Die Bühne zum Glänzen bringt die mit 26 Jahren jüngste und einzige weibliche Künstlerin des heutigen Abends, Anna-Carina Woitschack, die nicht nur für musikalische Höhepunkte, sondern mit ihren wechselnden Outfits auch für einige optische Aha-Momente sorgt. Die ehemalige "Deutschland sucht den Superstar"-Kandidatin wird im Saal mit lautem Applaus empfangen und wartet mit einer echten Premiere auf. Sie präsentiert ihren just am Freitag neu erschienenen Song "Eine Nacht mit dir im Paradies", der sogleich in den Top Ten der iTunes-Charts gelandet ist.

Liebespaar im Duett

Neben einem Medley ihrer drei "Lieblingslieder", singt sie noch einige Titel der 2017 verstorbenen Schlagersängerin Andrea Jürges, die ihr musikalisches Vorbild sei. Außerdem performt sie gemeinsam mit Mross, der auch privat ihr Partner ist, ihren Erfolgssong "Los Siento", der 2018 zum "Schlager des Jahres" gekürt wurde und Peter Maffays "Ich wollte nie erwachsen sein".

Der "heimliche Star" des Abends ist allerdings Bata Illic, der nicht nur überaus sympathisch und geerdet von seinem musikalischen Werdegang erzählt, sondern auch damit überrascht, dass er bereits als Jugendlicher für amerikanische Soldaten in Bamberg Jazzmusik gemacht hat. Daher sei die Rückkehr in diese Stadt eine Herzensangelegenheit für ihn. Spätestens bei seinem Evergreen "Michaela" singt dann auch der Letzte im Saal ausgelassen mit. Und auf den Rängen hält es einige eingefleischte Illic-Fans nicht mehr auf ihren Sitzen.

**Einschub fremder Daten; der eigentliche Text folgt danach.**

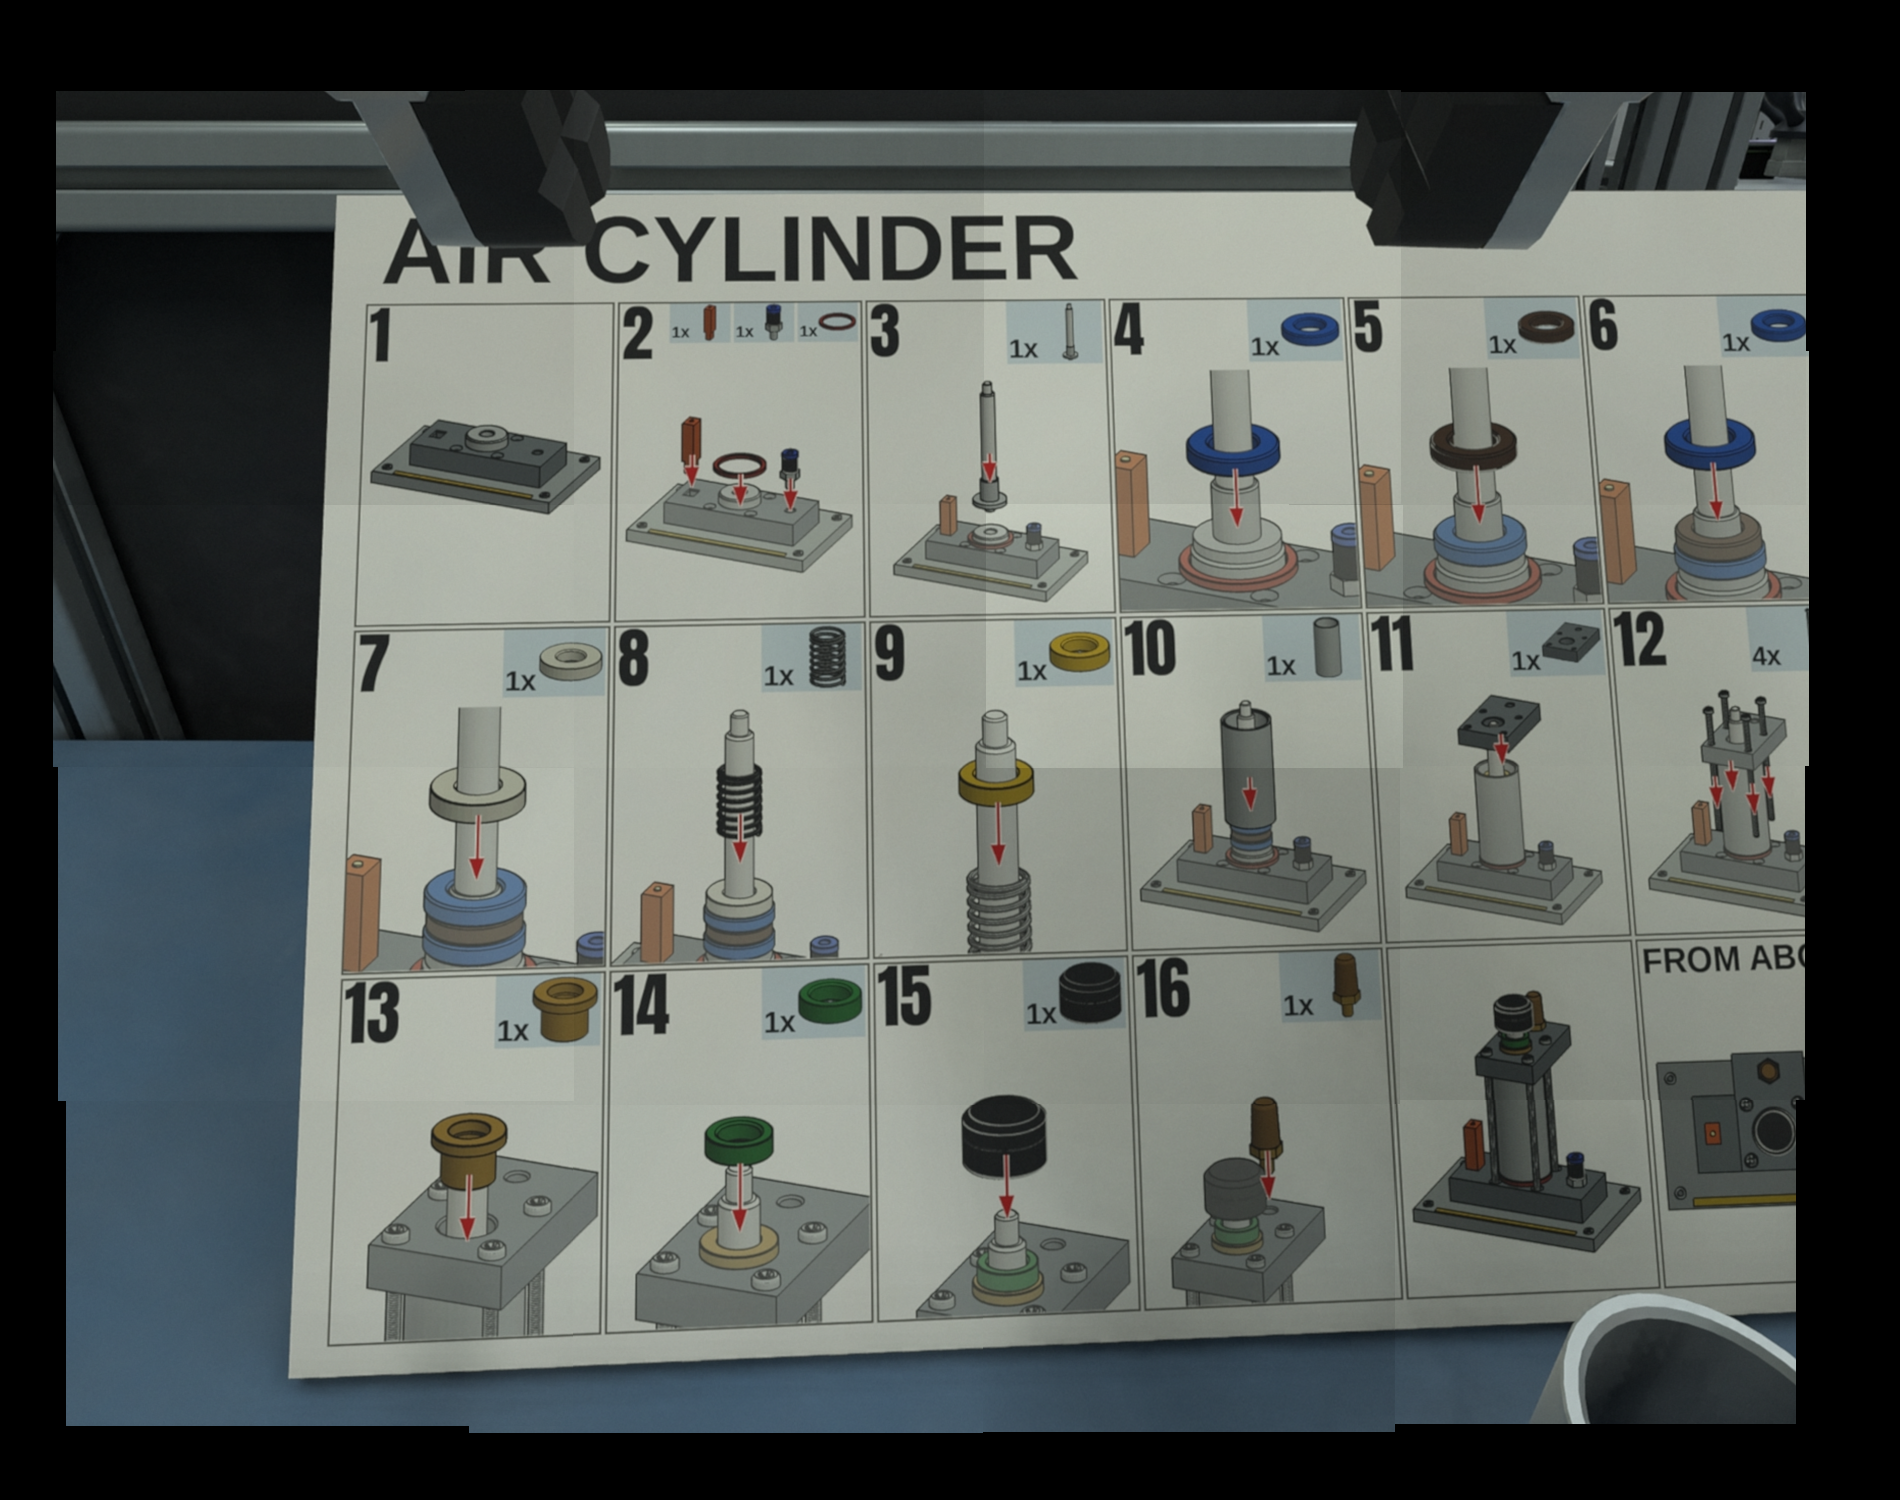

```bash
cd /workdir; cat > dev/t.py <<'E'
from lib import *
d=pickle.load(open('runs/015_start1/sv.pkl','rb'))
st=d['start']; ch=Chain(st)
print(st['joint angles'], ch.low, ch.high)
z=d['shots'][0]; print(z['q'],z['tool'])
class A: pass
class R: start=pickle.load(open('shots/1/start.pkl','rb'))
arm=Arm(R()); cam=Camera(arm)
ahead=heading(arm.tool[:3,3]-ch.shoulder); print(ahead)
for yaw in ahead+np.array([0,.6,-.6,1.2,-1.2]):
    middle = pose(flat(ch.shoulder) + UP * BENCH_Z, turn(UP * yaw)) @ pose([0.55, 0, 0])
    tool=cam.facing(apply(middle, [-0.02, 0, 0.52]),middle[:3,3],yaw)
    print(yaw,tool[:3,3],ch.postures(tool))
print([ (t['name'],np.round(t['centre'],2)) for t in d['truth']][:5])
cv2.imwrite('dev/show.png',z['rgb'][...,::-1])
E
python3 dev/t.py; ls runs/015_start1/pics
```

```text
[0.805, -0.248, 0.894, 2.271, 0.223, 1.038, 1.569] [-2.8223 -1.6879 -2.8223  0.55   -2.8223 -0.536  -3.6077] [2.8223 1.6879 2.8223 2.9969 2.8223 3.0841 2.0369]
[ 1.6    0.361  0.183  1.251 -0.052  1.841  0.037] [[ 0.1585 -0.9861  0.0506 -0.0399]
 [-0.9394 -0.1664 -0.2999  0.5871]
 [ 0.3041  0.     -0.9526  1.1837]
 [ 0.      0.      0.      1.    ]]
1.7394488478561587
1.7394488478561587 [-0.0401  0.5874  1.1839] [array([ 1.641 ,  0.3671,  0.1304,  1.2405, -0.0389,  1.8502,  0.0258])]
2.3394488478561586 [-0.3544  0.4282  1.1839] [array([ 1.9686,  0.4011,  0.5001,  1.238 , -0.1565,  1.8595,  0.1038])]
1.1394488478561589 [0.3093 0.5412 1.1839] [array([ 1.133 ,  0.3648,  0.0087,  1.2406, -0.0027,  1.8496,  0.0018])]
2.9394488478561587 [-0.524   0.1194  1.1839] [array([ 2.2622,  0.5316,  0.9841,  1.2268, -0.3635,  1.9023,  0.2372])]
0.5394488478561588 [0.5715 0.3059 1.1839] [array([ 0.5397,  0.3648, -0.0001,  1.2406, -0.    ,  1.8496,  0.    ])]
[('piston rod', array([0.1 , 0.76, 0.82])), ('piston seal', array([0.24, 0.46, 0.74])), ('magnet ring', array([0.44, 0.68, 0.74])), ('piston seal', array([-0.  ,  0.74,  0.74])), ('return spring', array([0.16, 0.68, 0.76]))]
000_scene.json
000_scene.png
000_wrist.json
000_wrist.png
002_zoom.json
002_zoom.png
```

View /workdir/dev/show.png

Als Mross nach fast drei kurzweiligen Stunden noch ein mehr oder weniger gelungenes Trompetensolo zu "Sierra Madre" von den Schürzenjägern hinlegt und zum Abschluss "Ciao Amore" der Kastelruther Spatzen singt, werden vereinzelt Smartphones gezückt und Erinnerungsfotos geschossen.

Das zum Großteil stehende Publikum verabschiedet sich winkend und wehmütig von seinem Gastgeber. Allzu lange müssen die Fans jedoch nicht warten, denn am 12. Januar 2020 heißt es erneut "Immer wieder sonntags" in Bamberg - mit neuen Gästen und dann auch wirklich an einem Sonntag.